I couldn’t stand it anymore. “Elizabeth, if there’s something you’re not happy about concerning the ceremony, please say so now—”
“Hi, guys! Sorry I’m late.”
We all looked back, startled, toward the doorway. Aaron’s sudden entrance set off a barrage of reactions: Paul and Zack erupted in laughter, the fathers grinned, the mothers gasped, and the bride boiled over.
“How am I supposed to be happy with that?” she wailed.
She was referring to Aaron’s face, and she had a point. Aaron was sporting a black eye of spectacular magnitude, swollen almost shut and positively pulsating in shades of deep purple and olive green.
“What happened?” Chloe and I asked simultaneously, but by now Aaron was chortling as well and couldn’t answer. Howard and Burt joined in the hilarity, and even the musicians looked entertained.
“They were playing football in the office,” said the bride venomously, over the men’s howls of laughter. “Like a bunch of children.”
“Honey,” Paul managed to get out, “be a sport, would you? It’s no big deal—”
“It is to me! You’ve ruined everything!”
And with this histrionic pronouncement, Elizabeth stalked up the aisle, past Aaron, and out of the building, leaving an uncomfortable silence in her wake. Everyone looked at me uncertainly.
“Well…” I said. Why is it again that I love weddings? “Well, I think we’re done for this evening. Good night, everyone.” Then, as the room emptied, “Aaron, can I talk to you for a minute?”
He came down the aisle, looking a bit guilty, and then a bit irked as he tried to kiss me and I turned my face away. “Hey, is it my fault if I fumbled a pass?”
“Shut up and listen,” I told him. “There’s going to be a stylist here tomorrow, an hour before the ceremony. I’ll tell her to bring stage makeup for you, so for God’s sake, be on time.”
“Oh, no,” he said. “I’m not wearing makeup just so some self-centered bride can—”

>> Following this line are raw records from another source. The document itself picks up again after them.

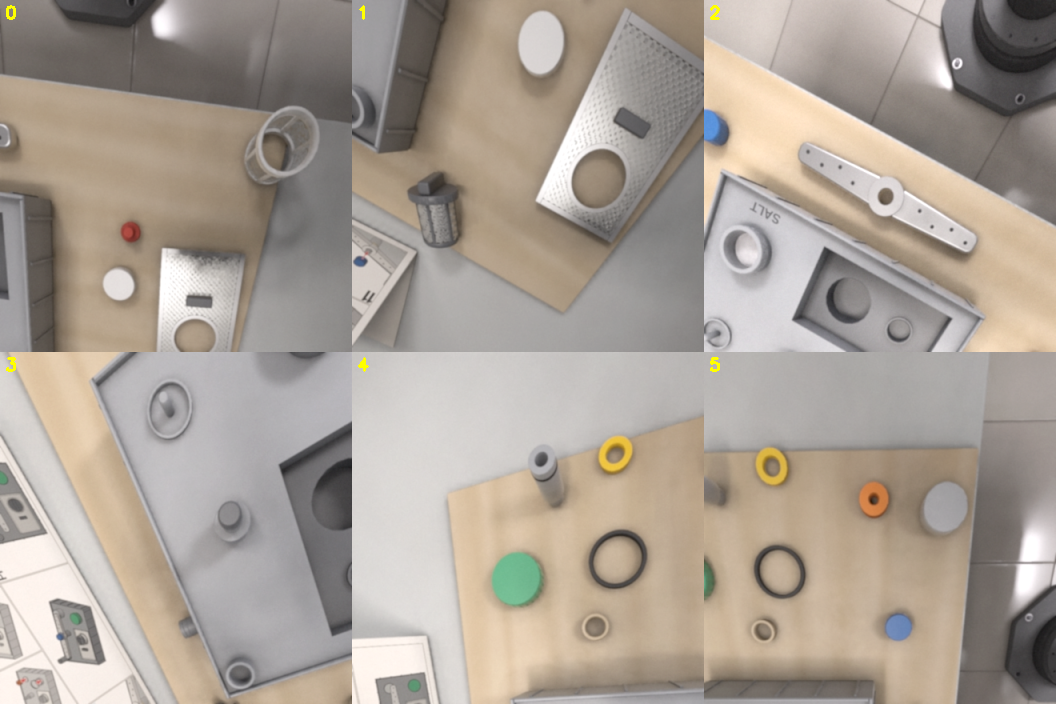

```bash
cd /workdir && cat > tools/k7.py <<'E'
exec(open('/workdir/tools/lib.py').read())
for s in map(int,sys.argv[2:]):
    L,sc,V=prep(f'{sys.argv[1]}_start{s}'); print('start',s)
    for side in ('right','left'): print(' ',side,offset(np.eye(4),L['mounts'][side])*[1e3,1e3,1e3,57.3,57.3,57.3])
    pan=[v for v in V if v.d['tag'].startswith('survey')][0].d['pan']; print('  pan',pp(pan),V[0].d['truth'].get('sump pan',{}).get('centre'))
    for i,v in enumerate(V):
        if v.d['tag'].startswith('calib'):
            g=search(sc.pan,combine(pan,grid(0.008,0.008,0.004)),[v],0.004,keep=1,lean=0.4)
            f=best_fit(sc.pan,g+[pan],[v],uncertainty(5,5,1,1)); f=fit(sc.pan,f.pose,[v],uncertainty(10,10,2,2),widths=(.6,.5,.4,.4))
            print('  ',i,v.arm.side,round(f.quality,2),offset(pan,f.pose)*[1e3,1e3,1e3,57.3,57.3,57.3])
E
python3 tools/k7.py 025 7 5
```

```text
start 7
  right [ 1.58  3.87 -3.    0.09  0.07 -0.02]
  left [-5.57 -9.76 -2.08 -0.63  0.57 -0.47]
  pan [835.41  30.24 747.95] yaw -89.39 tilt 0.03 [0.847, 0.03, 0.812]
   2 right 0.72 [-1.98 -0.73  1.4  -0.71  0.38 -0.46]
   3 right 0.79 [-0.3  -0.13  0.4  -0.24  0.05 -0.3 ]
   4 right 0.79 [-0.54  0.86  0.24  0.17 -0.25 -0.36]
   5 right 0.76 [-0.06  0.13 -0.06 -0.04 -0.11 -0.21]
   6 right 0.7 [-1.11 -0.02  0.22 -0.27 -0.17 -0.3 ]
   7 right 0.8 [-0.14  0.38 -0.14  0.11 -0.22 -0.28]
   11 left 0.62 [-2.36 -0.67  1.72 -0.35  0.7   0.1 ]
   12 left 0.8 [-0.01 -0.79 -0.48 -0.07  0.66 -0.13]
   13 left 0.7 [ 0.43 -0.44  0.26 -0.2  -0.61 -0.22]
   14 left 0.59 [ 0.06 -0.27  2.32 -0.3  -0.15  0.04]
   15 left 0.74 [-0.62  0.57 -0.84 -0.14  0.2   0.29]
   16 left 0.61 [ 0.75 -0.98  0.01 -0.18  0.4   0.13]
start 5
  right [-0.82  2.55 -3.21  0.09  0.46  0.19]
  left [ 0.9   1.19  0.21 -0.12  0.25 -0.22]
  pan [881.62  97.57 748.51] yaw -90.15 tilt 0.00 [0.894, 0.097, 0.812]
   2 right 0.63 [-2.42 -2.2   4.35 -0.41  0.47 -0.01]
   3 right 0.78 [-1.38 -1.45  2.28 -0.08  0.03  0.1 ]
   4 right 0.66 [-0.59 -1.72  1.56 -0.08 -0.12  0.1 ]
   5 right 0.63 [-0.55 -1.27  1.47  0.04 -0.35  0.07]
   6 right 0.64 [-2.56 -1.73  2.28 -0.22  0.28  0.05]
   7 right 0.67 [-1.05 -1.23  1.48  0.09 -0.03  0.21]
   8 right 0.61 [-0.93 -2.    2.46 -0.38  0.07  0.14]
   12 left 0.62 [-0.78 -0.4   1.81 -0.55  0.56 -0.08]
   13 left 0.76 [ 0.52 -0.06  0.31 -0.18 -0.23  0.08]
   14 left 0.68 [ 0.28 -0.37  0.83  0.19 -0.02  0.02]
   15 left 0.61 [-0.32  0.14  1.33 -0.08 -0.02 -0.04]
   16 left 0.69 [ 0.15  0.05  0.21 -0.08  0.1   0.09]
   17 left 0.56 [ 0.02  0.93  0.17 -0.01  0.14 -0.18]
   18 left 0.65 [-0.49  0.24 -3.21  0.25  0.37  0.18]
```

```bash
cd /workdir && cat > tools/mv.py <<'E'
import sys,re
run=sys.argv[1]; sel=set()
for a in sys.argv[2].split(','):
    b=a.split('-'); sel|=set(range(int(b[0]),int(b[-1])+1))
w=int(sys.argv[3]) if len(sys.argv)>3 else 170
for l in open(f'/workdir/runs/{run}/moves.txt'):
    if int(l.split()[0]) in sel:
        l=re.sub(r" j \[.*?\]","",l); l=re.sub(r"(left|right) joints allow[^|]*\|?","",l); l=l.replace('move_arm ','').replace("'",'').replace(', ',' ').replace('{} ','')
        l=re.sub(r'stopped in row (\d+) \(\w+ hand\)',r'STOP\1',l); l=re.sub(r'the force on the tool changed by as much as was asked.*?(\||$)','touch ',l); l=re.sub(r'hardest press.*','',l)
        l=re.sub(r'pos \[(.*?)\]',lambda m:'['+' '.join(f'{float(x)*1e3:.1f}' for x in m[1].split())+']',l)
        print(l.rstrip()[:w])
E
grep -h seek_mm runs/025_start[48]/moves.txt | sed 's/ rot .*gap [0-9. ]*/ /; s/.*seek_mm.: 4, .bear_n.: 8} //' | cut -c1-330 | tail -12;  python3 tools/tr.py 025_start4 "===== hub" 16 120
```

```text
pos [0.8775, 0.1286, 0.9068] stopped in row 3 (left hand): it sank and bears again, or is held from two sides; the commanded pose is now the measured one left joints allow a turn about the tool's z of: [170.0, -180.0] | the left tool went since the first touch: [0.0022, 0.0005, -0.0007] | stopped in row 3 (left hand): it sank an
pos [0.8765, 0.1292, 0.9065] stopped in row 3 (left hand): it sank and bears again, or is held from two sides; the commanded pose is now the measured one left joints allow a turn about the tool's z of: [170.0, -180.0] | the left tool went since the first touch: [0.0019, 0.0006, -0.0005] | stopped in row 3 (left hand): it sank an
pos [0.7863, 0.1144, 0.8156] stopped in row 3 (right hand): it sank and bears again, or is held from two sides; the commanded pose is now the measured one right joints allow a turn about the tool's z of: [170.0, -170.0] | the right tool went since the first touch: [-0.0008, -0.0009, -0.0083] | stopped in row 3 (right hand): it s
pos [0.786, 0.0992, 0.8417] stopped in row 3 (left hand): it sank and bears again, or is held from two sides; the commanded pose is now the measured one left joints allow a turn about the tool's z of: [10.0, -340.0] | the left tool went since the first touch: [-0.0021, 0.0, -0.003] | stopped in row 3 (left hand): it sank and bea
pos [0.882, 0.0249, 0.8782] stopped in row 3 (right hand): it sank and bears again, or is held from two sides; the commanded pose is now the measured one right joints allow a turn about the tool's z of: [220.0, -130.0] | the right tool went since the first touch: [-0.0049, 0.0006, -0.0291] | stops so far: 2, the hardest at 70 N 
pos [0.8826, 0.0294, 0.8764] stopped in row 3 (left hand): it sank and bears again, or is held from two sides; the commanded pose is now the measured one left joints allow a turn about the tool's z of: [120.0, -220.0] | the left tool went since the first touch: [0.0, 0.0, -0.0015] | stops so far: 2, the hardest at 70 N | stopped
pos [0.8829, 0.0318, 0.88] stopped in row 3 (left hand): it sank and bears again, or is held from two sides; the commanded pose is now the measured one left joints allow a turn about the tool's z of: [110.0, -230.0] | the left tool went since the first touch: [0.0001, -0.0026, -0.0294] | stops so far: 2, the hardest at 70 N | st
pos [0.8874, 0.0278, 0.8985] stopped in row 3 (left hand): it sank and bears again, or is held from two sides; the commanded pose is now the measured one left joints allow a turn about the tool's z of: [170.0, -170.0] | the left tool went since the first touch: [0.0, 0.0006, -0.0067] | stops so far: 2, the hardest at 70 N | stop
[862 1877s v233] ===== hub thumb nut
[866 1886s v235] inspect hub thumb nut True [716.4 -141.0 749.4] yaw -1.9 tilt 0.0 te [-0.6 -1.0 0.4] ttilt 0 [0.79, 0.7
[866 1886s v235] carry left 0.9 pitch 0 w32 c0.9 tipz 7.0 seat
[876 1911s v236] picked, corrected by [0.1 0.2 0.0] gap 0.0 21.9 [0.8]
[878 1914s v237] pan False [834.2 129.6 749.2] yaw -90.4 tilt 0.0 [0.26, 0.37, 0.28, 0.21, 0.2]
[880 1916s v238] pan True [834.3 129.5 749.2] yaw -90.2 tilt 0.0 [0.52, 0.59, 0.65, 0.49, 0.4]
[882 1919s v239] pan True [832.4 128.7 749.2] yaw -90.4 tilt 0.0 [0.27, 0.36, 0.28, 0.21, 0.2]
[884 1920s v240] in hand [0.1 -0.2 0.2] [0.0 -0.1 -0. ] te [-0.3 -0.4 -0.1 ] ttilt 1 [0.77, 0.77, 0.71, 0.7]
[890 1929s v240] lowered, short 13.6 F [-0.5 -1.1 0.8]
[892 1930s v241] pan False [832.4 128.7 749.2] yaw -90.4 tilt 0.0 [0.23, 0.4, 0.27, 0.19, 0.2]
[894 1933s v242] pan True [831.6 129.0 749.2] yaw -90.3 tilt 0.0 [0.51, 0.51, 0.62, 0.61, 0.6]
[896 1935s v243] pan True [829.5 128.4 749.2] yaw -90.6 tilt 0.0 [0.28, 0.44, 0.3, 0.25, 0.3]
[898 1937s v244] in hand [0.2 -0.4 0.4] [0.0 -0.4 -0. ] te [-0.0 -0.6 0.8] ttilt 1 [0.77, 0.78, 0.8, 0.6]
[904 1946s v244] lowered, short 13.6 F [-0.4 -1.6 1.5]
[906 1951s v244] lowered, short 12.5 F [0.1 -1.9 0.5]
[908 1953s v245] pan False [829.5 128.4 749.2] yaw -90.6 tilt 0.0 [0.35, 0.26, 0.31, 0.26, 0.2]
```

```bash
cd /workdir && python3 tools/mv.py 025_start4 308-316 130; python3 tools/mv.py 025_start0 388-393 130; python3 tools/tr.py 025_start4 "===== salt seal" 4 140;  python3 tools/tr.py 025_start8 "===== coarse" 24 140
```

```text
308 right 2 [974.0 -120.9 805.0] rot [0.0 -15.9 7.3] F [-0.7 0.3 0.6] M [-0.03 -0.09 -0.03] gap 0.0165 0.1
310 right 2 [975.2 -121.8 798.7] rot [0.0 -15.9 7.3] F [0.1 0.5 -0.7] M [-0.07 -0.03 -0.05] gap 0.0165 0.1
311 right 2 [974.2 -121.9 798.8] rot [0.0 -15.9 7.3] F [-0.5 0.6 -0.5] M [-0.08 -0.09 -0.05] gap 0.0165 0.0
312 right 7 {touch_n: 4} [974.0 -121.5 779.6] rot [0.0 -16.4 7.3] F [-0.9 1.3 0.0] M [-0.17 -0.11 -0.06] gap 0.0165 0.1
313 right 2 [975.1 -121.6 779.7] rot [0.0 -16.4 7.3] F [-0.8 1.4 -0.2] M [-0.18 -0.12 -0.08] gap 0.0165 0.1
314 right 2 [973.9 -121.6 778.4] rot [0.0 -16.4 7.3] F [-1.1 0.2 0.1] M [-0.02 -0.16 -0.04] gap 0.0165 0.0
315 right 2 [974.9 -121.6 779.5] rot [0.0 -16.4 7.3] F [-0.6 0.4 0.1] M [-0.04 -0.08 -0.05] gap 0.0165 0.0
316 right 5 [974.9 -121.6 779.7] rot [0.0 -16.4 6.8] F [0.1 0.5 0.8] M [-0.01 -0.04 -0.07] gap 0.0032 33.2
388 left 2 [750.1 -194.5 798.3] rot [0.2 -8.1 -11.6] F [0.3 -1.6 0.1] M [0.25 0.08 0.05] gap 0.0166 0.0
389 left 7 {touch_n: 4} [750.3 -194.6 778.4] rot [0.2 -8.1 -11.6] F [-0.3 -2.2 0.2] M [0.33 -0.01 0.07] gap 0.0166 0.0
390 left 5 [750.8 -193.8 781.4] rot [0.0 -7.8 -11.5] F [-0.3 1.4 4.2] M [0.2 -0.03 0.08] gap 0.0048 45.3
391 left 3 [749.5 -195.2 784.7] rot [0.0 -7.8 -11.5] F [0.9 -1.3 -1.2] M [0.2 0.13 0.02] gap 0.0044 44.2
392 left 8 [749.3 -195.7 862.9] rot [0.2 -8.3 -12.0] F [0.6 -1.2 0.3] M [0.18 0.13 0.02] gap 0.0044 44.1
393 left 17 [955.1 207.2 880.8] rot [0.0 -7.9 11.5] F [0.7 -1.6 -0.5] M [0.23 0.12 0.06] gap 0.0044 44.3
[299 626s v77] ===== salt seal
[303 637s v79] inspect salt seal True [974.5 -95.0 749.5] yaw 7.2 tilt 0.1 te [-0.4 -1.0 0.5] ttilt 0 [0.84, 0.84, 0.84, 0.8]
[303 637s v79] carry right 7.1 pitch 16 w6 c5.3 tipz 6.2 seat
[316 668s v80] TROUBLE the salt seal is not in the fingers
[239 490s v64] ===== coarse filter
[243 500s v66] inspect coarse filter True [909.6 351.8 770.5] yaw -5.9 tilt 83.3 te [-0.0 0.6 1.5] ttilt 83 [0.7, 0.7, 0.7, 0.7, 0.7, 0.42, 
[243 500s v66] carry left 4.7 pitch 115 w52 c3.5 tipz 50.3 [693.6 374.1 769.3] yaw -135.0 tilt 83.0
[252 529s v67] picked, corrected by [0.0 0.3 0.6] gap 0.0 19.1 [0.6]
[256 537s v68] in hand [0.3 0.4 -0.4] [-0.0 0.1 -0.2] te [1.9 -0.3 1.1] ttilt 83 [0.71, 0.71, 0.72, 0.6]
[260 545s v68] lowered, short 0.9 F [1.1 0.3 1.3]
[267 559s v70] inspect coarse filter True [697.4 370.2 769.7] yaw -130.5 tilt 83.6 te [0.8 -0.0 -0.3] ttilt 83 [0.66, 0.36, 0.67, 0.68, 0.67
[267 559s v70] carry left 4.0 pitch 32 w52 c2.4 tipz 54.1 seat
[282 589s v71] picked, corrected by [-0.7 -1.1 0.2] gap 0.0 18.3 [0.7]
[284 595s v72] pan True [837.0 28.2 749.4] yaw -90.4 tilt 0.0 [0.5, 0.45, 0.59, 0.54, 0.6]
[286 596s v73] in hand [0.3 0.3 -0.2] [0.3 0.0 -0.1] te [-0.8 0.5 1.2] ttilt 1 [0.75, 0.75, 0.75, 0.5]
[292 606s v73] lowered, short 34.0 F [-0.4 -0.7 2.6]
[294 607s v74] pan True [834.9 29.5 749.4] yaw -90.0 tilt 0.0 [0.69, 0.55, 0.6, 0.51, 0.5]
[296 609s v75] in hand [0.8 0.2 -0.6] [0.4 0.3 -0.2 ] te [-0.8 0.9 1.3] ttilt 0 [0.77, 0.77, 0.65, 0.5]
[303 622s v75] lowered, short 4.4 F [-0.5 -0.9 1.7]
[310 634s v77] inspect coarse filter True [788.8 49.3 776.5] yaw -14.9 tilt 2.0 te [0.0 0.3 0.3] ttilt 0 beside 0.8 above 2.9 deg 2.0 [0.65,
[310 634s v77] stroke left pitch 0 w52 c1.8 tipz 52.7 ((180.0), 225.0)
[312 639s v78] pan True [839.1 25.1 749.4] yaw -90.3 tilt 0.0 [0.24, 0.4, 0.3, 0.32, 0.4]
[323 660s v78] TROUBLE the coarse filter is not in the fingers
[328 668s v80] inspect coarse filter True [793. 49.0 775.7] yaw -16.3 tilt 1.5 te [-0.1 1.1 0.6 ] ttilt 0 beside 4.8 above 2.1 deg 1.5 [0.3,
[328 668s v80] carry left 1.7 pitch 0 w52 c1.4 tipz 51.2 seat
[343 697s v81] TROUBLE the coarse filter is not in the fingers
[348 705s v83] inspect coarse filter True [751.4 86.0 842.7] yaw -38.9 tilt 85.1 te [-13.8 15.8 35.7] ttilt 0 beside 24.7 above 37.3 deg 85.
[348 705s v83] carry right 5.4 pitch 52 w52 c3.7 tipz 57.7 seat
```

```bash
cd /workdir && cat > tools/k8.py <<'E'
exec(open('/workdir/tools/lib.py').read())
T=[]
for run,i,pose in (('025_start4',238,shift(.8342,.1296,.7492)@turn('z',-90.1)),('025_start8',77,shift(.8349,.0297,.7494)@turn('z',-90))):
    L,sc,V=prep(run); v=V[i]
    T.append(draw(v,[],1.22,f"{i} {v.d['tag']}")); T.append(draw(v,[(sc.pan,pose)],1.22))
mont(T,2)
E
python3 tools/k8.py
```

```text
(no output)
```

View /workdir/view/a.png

“Self-centered! You think she’s self-centered? Tomorrow is one of the most important, most public moments of
Elizabeth’s life and everyone will be looking at you. She’ll have photographs she’ll want to show her grandchildren, and all they’ll want to know is the story behind your goddamn eye. Grow up, Aaron.”
“Grow up? You of all people—”
“What about me of all people?” I’d been restraining myself all evening. If he wanted to fight, I was more than ready. “What’s that supposed to mean?”
Aaron looked away, and I could see the muscles in his jaw go taut. Then he turned a cold gaze back to me. “Forget it. It’s not worth the trouble.”
And he walked out, leaving me to stew in my own complicated juices. Forget his objection to makeup? Or forget about him and me? I jammed my clipboard into my tote bag and pulled on my coat, muttering savagely under my breath all the while.
“How did it go?” Rhonda Coates, the EMP’s chic and ultra-efficient coordinator for private events, poked her head in from a side door. “Anything I can do to help?”
Only if you’ve got a magic wand to wave, I thought. “We’re all set, Rhonda, thanks.”
“Are you going to stay tonight and cruise the galleries? There’s a new exhibit on honky-tonk artists—”
“Wish I could,” I fibbed, “but I’ve got more paperwork to do tonight. You know how it is.”
“All too well,” she said. “Break a leg tomorrow.”
“That or somebody’s neck.”
She grinned and said good night. I walked up the aisle to the theater exit, and gave a silent groan when I opened the door: Zack was waiting for me right outside, slouching against the wall with his arms folded and his brow furrowed. He perked up visibly when he saw me—a warning sign right
there if I hadn’t been too preoccupied to notice. “Are you all done now? We could have dinner in the café here.”